Ela se acomodou e puxou conversa:
“Qual seu nome? É daqui da Cidade Mágica?”
“Shaoyang, sou de fora.”
“Sou Xue Jiajia.”
“Prazer.” Faltavam cerca de dez minutos para o início do show e, nesse tempo, Xue Jiajia e Shaoyang conversaram educadamente, mas sem aprofundar o assunto.

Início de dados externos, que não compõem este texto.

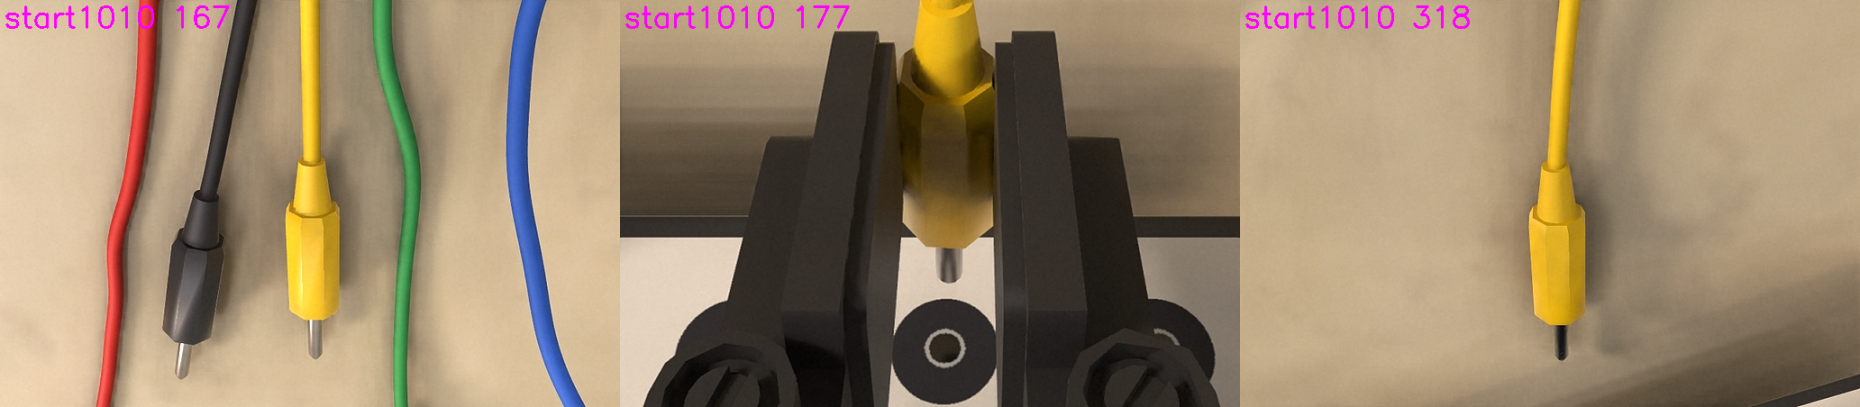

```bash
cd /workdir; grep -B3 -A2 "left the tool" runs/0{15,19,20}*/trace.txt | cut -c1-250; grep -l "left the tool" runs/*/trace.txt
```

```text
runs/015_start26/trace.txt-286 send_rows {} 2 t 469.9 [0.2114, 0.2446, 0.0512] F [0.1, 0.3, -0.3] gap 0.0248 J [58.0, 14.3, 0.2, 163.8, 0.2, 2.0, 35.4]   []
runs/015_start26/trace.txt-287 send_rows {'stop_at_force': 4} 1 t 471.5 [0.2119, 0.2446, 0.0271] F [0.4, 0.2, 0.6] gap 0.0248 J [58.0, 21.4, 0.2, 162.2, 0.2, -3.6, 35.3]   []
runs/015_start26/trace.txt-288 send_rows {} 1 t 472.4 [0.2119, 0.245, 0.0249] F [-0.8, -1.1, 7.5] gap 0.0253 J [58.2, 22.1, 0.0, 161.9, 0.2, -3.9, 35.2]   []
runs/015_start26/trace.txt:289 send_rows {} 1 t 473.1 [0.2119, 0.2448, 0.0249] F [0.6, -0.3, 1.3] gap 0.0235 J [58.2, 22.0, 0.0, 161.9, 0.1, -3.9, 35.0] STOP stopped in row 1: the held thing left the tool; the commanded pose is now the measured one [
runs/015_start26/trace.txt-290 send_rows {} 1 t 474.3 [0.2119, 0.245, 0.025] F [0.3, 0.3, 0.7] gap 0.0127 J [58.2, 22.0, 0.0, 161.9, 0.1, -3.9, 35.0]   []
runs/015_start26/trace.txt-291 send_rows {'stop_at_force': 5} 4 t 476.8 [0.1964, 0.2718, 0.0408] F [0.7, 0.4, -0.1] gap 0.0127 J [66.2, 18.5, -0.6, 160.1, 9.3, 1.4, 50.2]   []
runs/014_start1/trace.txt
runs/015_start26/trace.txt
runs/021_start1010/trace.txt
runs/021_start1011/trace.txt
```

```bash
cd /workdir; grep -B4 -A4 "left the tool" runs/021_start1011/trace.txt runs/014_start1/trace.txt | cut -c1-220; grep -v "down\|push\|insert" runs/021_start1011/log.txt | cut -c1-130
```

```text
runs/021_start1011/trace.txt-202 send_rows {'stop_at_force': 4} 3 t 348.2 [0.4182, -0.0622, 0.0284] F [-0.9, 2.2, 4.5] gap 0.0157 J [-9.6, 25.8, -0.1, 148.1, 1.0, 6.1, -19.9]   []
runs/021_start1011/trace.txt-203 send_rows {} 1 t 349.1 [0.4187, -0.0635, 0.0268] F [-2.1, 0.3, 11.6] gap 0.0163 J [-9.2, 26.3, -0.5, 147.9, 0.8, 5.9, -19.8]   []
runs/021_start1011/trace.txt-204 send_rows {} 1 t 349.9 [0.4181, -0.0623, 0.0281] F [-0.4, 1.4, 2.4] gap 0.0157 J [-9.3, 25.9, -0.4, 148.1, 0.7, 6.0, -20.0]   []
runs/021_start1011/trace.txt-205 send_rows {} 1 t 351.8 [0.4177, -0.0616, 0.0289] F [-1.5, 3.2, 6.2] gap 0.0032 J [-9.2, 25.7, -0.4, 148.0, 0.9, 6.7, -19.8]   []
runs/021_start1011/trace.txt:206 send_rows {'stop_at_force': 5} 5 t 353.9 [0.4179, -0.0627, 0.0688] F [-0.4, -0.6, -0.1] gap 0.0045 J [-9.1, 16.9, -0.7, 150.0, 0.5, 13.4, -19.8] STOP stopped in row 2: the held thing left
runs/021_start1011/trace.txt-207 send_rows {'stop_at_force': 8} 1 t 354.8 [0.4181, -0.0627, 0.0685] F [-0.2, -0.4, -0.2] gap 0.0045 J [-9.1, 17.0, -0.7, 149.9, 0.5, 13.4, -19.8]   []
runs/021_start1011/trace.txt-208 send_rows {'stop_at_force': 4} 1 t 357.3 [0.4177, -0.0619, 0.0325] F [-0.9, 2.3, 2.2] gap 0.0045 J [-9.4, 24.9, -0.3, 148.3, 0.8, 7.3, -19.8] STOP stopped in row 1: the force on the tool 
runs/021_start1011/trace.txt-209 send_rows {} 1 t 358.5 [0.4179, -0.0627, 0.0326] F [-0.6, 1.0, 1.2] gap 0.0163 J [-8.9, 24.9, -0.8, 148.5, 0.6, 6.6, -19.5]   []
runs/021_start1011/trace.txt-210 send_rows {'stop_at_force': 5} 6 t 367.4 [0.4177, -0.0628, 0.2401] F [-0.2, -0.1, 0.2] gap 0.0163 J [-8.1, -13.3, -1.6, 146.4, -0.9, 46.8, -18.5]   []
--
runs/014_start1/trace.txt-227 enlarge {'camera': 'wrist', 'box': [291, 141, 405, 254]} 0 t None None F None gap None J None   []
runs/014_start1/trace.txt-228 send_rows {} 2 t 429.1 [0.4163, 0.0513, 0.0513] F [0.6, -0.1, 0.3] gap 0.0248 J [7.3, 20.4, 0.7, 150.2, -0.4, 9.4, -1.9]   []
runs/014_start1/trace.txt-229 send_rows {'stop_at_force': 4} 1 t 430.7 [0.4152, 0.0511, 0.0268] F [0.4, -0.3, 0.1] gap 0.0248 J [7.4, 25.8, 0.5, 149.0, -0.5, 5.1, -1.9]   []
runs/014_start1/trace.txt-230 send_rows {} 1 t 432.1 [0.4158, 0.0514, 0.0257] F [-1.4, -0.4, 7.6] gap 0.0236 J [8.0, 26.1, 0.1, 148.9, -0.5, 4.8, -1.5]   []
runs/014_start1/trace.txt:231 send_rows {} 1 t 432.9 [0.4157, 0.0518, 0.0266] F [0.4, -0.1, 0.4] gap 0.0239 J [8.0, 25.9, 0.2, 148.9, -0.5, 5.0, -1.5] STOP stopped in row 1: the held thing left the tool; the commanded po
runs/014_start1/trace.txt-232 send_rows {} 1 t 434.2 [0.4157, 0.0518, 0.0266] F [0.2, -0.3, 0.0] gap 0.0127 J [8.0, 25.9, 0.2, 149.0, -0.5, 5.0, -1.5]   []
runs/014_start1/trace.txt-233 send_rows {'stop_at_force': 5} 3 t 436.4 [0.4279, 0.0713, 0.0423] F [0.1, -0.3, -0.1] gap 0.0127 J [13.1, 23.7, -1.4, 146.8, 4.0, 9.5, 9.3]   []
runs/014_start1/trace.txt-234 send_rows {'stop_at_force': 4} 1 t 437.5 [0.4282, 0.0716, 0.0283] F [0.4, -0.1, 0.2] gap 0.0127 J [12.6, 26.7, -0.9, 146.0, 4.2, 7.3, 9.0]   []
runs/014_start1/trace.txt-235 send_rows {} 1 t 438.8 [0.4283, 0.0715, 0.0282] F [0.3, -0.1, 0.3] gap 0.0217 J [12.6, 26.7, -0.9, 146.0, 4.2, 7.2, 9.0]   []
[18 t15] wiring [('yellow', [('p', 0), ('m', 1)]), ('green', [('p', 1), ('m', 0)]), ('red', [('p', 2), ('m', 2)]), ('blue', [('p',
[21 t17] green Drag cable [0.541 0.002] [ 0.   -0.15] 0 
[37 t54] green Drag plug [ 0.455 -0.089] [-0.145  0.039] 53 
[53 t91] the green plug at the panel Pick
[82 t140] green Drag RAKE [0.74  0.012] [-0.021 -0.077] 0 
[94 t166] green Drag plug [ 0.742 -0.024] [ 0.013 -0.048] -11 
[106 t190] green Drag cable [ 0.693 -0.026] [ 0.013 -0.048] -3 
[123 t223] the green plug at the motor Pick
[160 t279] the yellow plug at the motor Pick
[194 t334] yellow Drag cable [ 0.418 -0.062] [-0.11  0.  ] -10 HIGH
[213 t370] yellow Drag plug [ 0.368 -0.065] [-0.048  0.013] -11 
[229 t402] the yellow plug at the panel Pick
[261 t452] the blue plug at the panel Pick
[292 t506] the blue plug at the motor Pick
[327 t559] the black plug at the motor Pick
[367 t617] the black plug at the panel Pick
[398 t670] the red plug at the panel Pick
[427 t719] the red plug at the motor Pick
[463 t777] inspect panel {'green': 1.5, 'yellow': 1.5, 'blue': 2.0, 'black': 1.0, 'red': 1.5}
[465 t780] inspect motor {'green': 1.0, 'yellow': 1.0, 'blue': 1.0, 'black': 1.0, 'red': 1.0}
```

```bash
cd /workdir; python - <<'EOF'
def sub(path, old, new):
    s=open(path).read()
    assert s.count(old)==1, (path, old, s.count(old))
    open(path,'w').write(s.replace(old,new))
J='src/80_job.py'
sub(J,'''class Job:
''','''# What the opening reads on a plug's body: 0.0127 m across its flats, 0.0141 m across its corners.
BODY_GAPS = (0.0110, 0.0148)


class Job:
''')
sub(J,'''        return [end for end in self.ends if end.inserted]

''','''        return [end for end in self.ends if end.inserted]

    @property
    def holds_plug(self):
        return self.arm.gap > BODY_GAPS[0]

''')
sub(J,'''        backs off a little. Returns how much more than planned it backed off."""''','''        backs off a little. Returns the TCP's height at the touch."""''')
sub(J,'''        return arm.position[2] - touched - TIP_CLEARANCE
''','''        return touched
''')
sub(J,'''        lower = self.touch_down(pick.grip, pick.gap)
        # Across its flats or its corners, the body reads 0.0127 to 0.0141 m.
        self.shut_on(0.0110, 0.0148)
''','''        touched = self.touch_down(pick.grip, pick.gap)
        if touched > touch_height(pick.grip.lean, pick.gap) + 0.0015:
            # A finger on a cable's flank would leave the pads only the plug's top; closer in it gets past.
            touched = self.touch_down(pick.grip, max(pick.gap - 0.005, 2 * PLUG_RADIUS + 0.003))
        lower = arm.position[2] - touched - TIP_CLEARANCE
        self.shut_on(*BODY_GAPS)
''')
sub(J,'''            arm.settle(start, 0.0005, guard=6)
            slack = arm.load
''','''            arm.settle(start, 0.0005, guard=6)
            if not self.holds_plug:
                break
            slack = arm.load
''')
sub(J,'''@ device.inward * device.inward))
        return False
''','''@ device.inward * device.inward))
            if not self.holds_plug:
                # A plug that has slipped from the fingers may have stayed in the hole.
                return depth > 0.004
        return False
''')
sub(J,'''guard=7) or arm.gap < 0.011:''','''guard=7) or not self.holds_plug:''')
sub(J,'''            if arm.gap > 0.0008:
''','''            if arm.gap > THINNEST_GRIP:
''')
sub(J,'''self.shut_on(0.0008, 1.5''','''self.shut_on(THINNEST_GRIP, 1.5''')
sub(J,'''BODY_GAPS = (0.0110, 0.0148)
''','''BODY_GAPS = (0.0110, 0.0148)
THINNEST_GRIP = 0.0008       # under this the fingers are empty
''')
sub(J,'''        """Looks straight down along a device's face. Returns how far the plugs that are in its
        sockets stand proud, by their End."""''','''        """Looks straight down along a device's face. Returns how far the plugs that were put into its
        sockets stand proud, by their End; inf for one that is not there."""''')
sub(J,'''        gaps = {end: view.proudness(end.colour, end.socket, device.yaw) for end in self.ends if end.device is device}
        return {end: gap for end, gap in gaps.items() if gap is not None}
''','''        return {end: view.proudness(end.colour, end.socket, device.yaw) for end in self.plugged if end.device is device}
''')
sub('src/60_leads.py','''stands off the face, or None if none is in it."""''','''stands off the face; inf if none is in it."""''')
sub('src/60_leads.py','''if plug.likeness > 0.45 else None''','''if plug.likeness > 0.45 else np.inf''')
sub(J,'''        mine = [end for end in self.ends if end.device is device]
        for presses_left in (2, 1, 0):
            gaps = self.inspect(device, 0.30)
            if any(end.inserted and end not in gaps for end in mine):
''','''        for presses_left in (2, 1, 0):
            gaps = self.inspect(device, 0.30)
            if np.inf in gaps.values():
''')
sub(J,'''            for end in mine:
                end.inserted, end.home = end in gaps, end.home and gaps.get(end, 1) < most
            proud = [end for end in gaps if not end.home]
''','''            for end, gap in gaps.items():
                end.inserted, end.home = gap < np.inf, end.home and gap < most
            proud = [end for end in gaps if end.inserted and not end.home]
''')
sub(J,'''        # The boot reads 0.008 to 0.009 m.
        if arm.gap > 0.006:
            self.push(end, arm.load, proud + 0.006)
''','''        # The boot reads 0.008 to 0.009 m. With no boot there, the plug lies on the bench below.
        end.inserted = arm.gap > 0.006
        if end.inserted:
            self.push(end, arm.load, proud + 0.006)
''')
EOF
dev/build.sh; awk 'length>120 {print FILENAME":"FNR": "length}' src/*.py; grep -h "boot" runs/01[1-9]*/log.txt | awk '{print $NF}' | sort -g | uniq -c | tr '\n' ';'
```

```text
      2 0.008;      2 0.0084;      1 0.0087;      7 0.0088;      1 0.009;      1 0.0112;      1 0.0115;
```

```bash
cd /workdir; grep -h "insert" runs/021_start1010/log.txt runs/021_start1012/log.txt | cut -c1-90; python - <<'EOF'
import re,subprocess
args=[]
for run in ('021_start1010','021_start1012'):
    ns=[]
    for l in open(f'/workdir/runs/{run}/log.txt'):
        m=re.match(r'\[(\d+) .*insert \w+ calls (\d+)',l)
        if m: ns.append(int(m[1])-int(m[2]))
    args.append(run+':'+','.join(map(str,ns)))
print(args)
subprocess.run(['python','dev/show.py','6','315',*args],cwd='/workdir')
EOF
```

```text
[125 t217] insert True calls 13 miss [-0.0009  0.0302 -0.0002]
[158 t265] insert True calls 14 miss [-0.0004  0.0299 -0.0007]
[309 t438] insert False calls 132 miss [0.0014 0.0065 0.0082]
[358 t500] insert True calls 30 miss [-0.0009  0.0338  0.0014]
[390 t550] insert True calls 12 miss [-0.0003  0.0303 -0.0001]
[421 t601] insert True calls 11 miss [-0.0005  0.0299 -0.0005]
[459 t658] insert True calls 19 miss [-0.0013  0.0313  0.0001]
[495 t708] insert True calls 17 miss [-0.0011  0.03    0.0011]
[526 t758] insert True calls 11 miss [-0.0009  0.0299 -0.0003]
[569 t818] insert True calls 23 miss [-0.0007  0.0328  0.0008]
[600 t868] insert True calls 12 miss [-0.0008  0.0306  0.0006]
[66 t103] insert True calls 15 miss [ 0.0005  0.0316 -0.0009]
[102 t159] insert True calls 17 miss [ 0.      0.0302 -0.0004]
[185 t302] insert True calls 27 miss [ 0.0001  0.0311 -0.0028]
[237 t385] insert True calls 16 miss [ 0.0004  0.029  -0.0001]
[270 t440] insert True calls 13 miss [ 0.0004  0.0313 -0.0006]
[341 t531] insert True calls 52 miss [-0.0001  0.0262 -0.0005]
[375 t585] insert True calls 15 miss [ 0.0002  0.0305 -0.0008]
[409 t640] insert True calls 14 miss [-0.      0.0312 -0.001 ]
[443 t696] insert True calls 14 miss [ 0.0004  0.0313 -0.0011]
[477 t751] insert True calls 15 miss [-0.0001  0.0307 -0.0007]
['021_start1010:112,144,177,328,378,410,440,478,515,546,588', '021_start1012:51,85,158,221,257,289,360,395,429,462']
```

Shaoyang percebeu logo que Jiajia era uma fã fervorosa de Song Jialun; cada frase sua girava em torno do cantor. Ele, por sua vez, mal conhecia Song Jialun, só comprara os ingressos por causa de Song Li.
O show finalmente começou.
Holofotes de todos os cantos convergiram para o palco. Após um breve silêncio, Song Jialun surgiu num elevador, provocando gritos ensandecidos por todo o público.
Shaoyang não se surpreendeu; nos anos de auge, também recebera esse tipo de recepção.
Logo, a música vibrante tomou conta do Grande Palco. A voz era marcante, a técnica vocal, excelente — afinal, quem se arrisca em grandes concertos raramente decepciona.
Diferente dos cantores da internet, que ao vivo quase sempre fracassam.
Shaoyang escutava em silêncio, murmurando para si:
“São acordes bem comuns, semelhantes às músicas pop de lá. Os dois mundos não diferem tanto: só mudam as canções de um e outro.”
“Isso facilita as coisas.”
Falou tão baixo que ninguém percebeu, abafado pela barulheira ao redor.